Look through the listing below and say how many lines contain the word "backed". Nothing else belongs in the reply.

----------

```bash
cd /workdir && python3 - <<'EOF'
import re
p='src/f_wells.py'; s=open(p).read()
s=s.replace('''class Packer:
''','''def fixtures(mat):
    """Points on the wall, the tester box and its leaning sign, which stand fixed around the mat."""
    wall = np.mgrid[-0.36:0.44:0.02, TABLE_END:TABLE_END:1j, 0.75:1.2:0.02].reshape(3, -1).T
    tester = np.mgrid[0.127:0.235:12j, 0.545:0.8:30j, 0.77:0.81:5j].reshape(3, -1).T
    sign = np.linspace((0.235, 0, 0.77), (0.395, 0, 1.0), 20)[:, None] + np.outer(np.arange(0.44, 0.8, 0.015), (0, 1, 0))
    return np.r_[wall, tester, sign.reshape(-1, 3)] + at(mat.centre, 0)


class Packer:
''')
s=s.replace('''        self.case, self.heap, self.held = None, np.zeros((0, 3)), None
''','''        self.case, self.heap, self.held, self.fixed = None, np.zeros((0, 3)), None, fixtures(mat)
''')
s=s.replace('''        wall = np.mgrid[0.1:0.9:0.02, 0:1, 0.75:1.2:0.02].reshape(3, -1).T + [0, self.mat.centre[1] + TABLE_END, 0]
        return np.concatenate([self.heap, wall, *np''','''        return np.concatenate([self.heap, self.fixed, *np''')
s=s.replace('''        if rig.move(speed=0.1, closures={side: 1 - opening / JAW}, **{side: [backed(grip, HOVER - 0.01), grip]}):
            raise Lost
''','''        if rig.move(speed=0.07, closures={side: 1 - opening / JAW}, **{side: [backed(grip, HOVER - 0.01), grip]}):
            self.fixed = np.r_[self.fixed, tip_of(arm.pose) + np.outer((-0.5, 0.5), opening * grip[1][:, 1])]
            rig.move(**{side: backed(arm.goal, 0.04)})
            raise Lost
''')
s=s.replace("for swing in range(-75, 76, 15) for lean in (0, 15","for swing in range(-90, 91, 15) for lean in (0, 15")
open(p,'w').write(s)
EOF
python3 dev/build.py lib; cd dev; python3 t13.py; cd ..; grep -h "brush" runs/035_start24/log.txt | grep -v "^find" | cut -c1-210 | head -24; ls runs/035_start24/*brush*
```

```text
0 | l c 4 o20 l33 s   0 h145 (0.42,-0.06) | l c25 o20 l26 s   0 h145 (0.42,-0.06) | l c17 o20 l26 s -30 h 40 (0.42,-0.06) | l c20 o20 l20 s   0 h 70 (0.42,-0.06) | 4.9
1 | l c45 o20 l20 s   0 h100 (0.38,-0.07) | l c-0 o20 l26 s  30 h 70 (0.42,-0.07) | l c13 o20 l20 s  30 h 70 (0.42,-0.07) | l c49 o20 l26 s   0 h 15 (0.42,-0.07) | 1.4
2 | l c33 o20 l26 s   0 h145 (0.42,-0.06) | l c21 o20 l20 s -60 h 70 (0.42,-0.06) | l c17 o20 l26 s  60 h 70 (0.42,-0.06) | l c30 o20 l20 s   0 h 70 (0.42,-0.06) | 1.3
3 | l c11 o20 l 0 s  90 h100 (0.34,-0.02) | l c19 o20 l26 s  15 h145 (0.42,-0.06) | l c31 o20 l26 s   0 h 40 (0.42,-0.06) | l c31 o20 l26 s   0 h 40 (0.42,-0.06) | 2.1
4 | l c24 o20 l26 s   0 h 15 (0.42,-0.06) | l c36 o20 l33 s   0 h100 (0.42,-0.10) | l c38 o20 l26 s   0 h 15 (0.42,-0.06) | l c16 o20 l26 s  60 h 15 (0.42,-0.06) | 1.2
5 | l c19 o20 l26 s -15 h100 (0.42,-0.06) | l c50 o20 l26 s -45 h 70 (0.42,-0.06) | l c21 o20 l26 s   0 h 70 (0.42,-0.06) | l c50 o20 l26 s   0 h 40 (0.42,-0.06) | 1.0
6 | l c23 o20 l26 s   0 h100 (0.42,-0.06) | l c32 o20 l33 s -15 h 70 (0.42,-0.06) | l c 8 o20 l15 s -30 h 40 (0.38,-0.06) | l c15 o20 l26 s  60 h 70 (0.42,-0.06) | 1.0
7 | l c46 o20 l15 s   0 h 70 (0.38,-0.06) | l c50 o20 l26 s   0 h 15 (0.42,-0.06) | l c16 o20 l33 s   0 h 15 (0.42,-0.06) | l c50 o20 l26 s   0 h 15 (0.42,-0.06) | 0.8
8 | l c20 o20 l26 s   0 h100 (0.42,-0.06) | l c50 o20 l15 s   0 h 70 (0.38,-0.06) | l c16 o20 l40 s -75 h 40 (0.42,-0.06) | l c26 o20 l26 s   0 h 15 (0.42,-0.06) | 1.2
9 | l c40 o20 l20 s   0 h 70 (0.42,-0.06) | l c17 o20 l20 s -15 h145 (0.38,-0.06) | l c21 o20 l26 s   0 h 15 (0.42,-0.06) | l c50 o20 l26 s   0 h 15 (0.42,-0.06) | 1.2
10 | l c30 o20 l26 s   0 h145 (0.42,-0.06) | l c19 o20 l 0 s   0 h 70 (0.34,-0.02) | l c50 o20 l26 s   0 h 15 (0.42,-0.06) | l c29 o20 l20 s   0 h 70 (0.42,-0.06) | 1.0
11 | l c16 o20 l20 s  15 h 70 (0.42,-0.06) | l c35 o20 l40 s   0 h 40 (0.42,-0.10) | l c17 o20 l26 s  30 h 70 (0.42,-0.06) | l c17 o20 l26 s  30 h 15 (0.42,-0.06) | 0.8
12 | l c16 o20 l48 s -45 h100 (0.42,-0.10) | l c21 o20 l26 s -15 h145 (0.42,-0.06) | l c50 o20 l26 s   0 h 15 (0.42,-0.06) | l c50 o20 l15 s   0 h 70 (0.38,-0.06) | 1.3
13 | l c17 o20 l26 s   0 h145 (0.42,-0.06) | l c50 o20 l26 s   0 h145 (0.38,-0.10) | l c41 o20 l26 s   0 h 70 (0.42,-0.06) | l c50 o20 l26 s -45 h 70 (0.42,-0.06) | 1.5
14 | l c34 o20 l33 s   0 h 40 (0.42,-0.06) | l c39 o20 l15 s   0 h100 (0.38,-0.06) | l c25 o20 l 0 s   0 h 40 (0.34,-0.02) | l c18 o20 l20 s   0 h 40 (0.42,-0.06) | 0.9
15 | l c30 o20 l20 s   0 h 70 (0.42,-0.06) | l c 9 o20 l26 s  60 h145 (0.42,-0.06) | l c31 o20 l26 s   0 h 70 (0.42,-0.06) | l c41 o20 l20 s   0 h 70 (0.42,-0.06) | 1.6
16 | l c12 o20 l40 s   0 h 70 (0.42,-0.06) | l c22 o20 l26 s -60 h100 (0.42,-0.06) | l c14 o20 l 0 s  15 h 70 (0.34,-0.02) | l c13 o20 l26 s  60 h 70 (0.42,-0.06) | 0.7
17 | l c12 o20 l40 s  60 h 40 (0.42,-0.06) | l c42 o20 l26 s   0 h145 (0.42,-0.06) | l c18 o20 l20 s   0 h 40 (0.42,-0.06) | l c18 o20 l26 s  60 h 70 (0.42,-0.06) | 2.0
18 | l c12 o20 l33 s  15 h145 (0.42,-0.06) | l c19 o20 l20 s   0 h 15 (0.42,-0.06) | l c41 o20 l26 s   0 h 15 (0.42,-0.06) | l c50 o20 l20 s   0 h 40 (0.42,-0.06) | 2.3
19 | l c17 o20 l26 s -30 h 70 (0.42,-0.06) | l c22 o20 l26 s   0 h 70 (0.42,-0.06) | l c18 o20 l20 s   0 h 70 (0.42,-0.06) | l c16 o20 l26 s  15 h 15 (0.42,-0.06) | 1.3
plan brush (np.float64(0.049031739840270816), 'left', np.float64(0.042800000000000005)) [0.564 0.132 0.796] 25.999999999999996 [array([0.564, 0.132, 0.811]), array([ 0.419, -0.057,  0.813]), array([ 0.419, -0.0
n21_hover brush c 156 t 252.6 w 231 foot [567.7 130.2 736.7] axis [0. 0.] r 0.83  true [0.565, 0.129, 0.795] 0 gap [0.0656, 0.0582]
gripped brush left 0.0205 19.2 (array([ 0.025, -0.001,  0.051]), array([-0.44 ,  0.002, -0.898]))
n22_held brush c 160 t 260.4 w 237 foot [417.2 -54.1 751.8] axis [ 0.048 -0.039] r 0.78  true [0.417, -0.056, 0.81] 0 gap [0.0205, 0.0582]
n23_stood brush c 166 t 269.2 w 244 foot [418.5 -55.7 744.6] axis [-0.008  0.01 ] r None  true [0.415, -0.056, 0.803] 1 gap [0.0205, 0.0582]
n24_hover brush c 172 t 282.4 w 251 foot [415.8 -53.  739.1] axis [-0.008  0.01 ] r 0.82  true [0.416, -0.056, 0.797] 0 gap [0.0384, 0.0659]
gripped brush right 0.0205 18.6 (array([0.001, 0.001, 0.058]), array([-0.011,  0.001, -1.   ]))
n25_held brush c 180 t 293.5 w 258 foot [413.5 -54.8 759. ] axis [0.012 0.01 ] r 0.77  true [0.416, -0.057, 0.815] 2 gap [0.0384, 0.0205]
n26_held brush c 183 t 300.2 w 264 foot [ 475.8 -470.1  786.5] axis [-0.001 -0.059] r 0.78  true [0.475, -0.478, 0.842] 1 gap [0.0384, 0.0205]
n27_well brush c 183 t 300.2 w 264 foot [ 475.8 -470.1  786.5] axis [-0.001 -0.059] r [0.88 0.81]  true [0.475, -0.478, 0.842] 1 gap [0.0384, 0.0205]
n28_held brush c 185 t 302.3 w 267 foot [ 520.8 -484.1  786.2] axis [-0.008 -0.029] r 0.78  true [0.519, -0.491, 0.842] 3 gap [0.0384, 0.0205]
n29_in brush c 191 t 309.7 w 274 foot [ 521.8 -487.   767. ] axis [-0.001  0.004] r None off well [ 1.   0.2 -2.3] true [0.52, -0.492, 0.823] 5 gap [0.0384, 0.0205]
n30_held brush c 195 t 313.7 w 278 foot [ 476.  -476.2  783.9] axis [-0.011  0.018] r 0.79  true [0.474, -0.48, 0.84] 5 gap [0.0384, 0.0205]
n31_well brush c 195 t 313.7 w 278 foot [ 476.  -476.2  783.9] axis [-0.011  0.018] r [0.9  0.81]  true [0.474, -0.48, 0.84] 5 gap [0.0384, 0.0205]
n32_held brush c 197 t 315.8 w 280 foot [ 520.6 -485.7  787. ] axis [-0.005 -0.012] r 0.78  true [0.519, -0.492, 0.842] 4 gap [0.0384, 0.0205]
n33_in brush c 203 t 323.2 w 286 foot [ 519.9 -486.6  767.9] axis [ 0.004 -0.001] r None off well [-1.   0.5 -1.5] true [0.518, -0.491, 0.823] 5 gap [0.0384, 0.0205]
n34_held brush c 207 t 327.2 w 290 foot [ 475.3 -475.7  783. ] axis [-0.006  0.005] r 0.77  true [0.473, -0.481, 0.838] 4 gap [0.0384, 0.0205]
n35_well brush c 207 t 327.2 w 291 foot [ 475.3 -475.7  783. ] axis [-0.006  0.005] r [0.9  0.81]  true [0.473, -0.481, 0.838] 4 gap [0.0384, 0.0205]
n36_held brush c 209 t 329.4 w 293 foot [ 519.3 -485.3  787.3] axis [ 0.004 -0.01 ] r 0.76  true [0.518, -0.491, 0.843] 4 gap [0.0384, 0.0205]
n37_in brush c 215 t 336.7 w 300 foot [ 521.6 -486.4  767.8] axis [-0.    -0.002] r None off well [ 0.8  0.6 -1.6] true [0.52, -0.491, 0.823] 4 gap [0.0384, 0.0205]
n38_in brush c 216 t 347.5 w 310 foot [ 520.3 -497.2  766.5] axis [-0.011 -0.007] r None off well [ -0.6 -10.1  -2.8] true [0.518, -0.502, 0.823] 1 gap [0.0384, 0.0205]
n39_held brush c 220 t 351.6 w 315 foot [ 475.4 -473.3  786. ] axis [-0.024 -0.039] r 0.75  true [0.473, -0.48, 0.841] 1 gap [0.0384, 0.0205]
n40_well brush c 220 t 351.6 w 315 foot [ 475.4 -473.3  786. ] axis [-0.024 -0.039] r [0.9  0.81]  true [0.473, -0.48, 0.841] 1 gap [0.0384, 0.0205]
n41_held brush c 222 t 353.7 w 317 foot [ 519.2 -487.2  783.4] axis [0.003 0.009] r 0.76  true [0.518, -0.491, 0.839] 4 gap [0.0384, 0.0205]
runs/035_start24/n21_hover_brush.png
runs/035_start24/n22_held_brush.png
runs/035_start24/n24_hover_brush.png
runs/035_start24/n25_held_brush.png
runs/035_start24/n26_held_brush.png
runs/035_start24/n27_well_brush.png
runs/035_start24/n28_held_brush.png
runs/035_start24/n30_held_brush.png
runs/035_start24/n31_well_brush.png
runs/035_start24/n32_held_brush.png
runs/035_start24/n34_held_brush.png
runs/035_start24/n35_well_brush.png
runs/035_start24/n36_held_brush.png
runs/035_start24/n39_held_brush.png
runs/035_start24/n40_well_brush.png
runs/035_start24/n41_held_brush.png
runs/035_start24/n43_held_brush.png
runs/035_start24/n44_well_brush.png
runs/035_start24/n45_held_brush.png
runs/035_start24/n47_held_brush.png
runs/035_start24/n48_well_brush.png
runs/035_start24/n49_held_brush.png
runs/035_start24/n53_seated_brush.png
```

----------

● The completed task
3